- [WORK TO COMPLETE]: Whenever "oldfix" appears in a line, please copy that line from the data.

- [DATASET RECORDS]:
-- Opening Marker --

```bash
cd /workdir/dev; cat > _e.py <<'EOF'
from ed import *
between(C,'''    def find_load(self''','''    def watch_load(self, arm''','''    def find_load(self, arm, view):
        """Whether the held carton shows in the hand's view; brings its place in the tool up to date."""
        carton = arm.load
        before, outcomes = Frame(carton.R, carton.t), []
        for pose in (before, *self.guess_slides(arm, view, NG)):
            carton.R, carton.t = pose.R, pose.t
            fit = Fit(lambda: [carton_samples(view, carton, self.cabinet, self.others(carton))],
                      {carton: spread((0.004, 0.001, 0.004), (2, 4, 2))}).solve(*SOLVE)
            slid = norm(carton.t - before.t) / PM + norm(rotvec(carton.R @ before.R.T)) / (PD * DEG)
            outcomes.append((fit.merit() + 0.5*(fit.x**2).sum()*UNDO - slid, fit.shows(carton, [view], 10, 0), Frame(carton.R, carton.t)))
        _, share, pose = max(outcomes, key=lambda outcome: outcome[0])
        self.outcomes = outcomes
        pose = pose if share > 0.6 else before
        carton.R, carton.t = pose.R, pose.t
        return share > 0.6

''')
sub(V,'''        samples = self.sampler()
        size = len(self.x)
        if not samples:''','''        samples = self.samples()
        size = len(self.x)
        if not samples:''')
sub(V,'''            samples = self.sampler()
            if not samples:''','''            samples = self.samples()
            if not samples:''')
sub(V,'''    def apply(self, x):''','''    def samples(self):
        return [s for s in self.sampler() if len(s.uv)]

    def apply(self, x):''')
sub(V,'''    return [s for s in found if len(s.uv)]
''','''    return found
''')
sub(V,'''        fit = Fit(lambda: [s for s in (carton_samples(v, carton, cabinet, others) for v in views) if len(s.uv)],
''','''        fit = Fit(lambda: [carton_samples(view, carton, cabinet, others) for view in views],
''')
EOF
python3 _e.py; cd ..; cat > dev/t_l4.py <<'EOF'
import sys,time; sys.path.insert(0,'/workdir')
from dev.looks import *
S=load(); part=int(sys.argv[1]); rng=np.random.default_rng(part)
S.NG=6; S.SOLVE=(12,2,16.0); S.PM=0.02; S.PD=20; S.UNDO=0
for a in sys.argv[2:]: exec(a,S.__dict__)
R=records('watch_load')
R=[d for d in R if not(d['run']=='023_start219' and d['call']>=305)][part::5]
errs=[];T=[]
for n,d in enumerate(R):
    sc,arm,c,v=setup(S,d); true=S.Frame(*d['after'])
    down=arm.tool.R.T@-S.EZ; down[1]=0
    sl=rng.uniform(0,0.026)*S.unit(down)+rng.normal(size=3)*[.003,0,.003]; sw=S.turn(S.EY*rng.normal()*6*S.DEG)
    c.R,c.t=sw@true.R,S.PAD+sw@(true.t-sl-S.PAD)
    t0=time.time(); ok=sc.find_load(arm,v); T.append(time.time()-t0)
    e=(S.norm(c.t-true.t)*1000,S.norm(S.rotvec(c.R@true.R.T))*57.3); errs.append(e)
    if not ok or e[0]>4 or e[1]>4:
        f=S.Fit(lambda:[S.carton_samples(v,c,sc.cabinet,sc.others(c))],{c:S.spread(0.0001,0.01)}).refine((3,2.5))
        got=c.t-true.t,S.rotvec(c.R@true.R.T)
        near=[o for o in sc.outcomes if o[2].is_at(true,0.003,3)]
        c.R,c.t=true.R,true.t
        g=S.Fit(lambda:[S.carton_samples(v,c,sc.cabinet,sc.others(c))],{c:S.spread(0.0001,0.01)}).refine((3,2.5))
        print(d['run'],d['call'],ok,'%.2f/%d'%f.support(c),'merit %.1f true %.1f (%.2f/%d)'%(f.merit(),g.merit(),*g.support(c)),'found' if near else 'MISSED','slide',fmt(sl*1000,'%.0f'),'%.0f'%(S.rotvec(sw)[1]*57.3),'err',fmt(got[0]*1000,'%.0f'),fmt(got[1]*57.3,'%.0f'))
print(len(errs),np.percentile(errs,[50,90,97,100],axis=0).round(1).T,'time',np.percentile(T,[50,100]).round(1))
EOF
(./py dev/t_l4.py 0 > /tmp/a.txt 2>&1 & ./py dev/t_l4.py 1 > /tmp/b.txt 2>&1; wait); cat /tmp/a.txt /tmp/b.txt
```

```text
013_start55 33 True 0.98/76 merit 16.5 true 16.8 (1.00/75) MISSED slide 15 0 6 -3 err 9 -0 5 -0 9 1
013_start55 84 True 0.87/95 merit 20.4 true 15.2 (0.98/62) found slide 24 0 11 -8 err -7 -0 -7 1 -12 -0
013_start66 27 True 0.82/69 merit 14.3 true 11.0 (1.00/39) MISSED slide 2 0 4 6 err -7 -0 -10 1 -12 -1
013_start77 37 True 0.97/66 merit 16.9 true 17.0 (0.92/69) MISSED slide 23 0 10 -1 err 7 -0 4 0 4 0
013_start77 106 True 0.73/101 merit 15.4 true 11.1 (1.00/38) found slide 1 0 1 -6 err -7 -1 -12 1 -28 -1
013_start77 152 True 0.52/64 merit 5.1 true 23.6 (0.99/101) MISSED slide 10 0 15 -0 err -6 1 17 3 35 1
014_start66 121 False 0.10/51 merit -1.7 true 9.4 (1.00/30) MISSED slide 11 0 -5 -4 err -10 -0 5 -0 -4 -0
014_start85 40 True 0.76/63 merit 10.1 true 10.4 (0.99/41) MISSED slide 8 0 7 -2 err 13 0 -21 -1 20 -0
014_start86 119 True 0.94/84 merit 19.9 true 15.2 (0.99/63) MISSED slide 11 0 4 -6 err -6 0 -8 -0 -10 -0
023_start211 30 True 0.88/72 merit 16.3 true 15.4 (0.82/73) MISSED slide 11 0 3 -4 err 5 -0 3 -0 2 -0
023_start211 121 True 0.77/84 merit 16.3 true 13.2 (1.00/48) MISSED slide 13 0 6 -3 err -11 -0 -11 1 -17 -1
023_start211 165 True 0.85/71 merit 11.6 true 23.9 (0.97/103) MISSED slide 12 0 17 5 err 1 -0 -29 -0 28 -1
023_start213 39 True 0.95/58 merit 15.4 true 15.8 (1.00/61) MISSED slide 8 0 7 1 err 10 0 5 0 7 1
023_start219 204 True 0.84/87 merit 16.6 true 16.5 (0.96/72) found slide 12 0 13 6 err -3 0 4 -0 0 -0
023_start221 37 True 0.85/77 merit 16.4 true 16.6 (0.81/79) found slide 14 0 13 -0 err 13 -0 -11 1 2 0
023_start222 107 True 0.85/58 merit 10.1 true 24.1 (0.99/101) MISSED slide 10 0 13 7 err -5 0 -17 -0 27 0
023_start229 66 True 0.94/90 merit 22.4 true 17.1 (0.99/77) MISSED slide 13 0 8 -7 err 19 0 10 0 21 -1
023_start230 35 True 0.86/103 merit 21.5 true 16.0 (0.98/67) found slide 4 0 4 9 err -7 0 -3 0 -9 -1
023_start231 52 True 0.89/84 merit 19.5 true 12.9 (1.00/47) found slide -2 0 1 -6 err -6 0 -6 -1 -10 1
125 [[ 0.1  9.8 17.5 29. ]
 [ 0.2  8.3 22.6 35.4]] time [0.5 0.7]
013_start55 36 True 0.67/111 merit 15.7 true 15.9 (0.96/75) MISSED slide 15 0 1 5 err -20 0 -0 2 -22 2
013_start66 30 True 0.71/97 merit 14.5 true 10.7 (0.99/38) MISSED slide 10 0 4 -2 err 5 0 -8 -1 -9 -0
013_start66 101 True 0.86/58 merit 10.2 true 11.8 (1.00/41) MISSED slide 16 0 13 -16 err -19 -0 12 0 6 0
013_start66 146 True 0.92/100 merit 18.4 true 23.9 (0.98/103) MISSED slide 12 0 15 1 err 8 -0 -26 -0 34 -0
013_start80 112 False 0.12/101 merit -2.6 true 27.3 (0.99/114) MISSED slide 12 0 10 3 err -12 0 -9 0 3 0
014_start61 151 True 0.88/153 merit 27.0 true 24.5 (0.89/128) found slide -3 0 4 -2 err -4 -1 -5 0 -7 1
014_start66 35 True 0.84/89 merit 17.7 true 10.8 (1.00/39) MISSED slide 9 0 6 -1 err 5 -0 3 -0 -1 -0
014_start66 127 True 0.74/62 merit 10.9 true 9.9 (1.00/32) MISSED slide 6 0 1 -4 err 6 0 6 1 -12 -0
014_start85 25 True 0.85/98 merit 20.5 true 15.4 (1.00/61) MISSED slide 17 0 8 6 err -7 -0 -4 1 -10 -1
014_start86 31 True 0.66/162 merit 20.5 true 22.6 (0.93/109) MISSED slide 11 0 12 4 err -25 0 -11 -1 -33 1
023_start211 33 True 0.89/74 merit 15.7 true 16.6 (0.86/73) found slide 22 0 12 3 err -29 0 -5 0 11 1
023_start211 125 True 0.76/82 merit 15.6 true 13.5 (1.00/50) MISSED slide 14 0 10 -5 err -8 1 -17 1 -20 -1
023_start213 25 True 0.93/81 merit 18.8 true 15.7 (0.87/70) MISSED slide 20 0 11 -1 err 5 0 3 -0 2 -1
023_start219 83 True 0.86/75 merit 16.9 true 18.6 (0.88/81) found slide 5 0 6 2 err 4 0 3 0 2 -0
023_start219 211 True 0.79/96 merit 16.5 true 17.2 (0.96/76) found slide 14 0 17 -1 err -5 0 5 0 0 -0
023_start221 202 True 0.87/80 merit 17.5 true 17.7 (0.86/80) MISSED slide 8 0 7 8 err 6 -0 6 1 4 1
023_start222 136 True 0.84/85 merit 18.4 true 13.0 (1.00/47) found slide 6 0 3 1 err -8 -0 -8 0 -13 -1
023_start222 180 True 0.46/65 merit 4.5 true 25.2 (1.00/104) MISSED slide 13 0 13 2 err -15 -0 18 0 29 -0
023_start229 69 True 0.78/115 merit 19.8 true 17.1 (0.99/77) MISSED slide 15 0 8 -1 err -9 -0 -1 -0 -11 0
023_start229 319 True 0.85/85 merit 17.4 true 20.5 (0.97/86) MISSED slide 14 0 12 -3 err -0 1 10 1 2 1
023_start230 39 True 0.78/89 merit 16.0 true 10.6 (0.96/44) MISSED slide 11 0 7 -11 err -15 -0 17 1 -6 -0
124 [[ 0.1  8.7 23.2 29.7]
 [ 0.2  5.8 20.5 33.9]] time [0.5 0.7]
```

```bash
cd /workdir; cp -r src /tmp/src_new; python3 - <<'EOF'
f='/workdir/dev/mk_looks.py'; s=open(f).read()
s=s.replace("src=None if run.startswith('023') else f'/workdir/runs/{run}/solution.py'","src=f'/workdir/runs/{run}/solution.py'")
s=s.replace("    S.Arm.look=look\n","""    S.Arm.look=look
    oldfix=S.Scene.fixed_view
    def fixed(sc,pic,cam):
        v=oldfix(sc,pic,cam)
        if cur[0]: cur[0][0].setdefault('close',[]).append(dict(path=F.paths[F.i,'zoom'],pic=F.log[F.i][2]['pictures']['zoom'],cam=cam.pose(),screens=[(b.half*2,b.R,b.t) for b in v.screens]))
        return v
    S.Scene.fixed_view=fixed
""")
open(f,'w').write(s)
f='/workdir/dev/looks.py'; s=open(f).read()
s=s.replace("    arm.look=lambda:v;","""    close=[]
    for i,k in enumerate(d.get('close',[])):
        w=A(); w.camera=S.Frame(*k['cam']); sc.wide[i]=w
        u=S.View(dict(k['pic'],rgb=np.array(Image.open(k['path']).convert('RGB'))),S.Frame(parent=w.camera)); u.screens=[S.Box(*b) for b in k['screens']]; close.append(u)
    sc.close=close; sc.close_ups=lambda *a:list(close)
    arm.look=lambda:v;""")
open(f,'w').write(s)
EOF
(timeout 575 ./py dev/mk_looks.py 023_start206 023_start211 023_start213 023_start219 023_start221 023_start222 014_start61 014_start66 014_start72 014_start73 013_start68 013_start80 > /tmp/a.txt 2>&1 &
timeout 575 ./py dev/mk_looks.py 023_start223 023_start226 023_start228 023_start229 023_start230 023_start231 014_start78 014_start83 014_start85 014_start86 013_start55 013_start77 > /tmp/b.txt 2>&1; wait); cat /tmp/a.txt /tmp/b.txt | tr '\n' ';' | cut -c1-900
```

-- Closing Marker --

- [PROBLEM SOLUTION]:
    oldfix=S.Scene.fixed_view
        v=oldfix(sc,pic,cam)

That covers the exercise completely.